Lolagha, ikwisa na mafunde; kila liso likumwagha, palikimo navooni vano valyamomile. Nifisina fyoni ifya mu iisi vilipelepesia kwa mwene. Ena, Ameni.
8 Ik ben de Alfa en de Omega, het Begin en het Einde, zegt de Heere, Die is, en Die was, en Die komen zal, de Almachtige.
“U ne nene Alfa kange Omega,” fye ijova u Mutwa u Nguluve, “Umwene juno kwale, najuno kwalyale, nujuno ikwisa, umunyangufu.”
9 Ik, Johannes, die ook uw broeder ben, en medegenoot in de verdrukking, en in het Koninkrijk, en in de lijdzaamheid van Jezus Christus, was op het eiland, genaamd Patmos, om het Woord Gods, en om de getuigenis van Jezus Christus.
Une, Yohana - nenyalukolo ghwinu nejuno nihasing'ana numue mu mumuko na muvutua na mulugudo ulupesie luno luli mwa yesu; nilyale mu kiponge kino kitambulua Patimo vwimila vwa lisio lya Nguluve nhu vwolesi vwimila u Yesu.
10 En ik was in den geest op den dag des Heeren; en ik hoorde achter mij een grote stem, als van een bazuin,
Nilyale mwa Mhepo ikighono kya Mutwa.

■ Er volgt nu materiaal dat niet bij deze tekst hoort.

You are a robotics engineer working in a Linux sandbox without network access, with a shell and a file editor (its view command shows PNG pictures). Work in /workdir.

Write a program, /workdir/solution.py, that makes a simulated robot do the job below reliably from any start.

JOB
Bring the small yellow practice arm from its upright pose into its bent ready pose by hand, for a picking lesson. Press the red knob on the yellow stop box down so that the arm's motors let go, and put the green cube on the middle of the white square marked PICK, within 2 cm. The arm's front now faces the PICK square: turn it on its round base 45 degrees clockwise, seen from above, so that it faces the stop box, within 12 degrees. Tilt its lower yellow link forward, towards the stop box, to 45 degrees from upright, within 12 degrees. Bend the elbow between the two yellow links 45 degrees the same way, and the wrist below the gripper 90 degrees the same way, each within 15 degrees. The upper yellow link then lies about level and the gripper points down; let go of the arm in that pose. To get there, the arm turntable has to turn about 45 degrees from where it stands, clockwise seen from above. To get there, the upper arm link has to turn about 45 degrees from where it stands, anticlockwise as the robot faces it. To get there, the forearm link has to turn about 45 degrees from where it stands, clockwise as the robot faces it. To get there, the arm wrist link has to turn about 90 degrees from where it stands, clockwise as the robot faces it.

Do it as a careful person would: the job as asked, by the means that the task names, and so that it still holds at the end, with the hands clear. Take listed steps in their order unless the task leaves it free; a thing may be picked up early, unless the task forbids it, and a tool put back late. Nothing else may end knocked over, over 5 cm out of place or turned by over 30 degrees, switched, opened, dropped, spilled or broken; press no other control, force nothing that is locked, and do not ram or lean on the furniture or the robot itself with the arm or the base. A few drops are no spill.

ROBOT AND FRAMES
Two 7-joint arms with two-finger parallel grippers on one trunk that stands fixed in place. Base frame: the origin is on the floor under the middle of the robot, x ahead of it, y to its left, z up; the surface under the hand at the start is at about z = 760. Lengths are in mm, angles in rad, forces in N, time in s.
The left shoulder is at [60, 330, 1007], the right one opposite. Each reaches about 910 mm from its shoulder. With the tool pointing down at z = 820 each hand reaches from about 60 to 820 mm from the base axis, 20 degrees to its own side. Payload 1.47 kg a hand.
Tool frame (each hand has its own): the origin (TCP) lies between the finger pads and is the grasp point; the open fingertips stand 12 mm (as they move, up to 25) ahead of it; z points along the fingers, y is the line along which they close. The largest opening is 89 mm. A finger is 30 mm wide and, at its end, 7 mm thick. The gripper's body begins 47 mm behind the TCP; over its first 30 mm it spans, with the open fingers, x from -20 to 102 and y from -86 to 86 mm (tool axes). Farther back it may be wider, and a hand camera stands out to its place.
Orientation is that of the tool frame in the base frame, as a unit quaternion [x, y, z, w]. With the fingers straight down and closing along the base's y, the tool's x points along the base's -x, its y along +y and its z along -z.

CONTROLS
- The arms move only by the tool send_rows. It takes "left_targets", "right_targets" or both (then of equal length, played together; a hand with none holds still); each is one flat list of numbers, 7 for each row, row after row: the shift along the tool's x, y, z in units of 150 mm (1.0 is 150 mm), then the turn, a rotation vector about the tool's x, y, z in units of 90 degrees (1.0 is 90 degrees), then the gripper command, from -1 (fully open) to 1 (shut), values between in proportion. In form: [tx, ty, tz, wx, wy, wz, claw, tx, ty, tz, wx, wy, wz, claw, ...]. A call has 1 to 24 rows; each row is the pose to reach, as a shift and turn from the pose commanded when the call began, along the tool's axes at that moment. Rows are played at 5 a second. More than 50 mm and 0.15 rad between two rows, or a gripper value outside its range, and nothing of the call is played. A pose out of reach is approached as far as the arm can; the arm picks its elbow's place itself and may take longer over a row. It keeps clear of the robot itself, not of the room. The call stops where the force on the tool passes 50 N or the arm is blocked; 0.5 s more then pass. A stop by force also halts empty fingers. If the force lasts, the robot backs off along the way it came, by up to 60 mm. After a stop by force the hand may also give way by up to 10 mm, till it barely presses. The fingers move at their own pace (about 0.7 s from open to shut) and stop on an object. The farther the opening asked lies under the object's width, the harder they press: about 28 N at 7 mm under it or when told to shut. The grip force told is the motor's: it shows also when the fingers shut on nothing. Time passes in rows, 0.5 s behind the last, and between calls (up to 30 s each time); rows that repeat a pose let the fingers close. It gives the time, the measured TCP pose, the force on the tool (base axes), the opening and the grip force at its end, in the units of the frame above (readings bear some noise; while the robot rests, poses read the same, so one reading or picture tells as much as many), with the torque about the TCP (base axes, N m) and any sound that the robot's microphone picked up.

Nilya m'pulike kun'sana kulyune ilisio ilivaha ndavule ulukelema,
11 Zeggende: Ik ben de Alfa en de Omega, de Eerste en de Laatste; en hetgeen gij ziet, schrijf dat in een boek, en zend het aan de zeven Gemeenten, die in Azie zijn, namelijk naar Efeze, en naar Smyrna, en naar Pergamus, en naar Thyatire, en naar Sardis, en naar Filadelfia, en naar Laodicea.
jikatisagha, “Lemba mukitabu sino ghukusivona, ughasung'e mu ng'ong'ano lekela lubale, kuluta ku Efeso, kuluta ku Smirna, kuluta ku Pergamo, kuluta ku Thiatira, kuluta ku Sardi, kuluta ku Philadelphia, nakuluta ku Laodikia.”
12 En ik keerde mij om, om te zien de stem, die met mij gesproken had; en mij omgekeerd hebbende, zag ik zeven gouden kandelaren;
Nikasyetuka kulola lisio lyani juno isile kujova nune, nikati nisyetuke nikakyagha ikisonge ikya sahabu nikya tala lekela lubale.
13 En in het midden van de zeven kandelaren Een, den Zoon des mensen gelijk zijnde, bekleed met een lang kleed tot de voeten, en omgord aan de borsten met een gouden gordel;
Pakate na kati pa kisonge ikya tala pe alyale jumo umwana ghwa Adamu, afwalile isopeka inali jinojilya dughile musajo sa mwene, nu nkanda ghwa sahabu kusunguta ikifuva kyamwene.
14 En Zijn hoofd en haar was wit, gelijk als witte wol, gelijk sneeuw; en Zijn ogen gelijk een vlam vuurs;
Umutu ghwamwene ni linyele lya mwene lilyale livalafu hwene hamba imbalafu hwene vutine vwa ng'ala, nagha maso gha mwene ghalyale ghimulika hwene lulapi lwa mwoto.
15 En Zijn voeten waren blinkend koper gelijk, en gloeiden als in een oven; en Zijn stem als een stem van vele wateren.
Isajo samwene silyale hwene shaba jino vakuuliile kyongo, hwene shaba jino jikilile mu muoto, nali lisio lyamwene lilya hwene lisio lya malenga minga ghano ghiseleleka ni ngufu.
16 En Hij had zeven sterren in Zijn rechterhand; en uit Zijn mond ging een tweesnijdend scherp zwaard; en Zijn aangezicht was, gelijk de zon schijnt in haar kracht.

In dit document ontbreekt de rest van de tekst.